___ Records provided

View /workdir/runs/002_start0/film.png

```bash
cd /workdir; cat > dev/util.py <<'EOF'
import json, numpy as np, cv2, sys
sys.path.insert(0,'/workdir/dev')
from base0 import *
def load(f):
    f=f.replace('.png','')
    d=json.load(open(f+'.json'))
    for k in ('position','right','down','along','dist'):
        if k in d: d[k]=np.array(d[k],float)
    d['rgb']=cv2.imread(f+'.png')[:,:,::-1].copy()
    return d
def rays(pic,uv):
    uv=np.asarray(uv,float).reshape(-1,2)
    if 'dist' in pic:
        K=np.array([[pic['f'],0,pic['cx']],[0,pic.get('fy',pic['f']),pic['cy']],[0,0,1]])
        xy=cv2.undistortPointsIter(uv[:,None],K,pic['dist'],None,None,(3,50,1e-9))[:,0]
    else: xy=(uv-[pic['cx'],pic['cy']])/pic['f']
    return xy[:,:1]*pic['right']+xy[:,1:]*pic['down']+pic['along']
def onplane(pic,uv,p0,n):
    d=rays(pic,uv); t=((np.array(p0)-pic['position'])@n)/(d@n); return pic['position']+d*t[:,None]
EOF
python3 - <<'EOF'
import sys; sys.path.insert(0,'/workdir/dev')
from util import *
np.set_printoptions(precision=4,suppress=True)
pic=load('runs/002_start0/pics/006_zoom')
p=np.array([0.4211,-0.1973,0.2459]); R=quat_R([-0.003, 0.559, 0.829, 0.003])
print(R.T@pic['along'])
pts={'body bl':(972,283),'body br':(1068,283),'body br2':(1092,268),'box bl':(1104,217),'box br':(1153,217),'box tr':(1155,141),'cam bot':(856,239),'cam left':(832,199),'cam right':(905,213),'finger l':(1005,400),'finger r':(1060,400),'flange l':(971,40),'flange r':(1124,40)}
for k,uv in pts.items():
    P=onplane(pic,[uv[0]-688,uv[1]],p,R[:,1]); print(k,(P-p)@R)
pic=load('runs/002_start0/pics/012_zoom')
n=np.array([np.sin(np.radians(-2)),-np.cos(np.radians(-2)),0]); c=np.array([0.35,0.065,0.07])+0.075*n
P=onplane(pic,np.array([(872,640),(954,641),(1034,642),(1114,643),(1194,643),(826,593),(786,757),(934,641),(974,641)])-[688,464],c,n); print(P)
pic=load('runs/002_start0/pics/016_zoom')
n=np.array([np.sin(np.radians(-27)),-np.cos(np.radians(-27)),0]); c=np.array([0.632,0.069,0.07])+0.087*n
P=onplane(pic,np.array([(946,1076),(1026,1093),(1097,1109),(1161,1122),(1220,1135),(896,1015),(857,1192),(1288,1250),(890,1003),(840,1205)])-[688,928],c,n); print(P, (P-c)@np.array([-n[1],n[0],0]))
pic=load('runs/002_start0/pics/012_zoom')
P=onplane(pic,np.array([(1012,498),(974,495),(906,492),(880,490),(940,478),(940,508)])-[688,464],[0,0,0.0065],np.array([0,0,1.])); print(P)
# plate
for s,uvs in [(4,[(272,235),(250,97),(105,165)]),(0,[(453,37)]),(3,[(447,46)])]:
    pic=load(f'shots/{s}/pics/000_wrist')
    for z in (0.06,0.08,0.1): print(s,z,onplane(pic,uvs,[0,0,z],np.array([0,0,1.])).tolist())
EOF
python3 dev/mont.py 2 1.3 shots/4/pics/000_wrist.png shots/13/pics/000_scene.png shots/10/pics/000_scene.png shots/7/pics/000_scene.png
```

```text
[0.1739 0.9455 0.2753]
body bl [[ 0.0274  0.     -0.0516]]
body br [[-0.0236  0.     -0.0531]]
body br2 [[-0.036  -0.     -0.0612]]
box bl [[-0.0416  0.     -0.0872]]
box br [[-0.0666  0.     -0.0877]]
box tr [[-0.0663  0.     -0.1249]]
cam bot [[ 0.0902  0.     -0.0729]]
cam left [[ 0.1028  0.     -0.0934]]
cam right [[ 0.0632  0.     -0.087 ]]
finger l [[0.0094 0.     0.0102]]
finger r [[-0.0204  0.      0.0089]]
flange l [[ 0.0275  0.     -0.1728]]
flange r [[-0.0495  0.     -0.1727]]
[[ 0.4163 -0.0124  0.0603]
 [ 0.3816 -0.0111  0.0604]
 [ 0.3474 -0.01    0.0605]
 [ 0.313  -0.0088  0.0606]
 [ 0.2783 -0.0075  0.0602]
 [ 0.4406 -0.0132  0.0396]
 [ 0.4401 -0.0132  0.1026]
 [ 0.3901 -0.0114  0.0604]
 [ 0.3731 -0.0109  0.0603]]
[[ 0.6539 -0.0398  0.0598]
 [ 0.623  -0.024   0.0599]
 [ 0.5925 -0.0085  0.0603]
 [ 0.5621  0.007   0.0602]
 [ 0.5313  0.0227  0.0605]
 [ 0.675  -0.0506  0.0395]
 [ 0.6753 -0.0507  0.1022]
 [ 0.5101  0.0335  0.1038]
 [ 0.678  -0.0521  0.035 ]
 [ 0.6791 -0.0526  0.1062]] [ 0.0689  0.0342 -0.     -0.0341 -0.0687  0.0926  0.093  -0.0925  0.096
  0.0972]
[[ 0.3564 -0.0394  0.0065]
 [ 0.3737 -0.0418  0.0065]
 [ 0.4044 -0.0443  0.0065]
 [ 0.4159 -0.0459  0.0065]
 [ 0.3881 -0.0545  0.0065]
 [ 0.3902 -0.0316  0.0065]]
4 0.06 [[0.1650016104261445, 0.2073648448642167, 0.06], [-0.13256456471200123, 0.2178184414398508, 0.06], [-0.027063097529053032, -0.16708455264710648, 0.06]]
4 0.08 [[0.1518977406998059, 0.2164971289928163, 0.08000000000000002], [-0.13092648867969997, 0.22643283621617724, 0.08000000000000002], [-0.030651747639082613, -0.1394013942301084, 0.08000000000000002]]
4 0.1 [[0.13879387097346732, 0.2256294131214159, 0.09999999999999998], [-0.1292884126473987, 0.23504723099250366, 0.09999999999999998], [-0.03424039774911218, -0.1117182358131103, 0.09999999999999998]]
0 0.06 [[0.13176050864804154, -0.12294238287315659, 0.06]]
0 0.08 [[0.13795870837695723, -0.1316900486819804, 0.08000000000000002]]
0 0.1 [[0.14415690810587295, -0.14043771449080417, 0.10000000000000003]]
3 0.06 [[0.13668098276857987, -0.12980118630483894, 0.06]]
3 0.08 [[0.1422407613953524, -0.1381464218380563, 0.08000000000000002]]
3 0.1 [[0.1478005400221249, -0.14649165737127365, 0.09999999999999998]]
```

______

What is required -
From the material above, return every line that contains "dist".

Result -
    for k in ('position','right','down','along','dist'):
    if 'dist' in pic:
        xy=cv2.undistortPointsIter(uv[:,None],K,pic['dist'],None,None,(3,50,1e-9))[:,0]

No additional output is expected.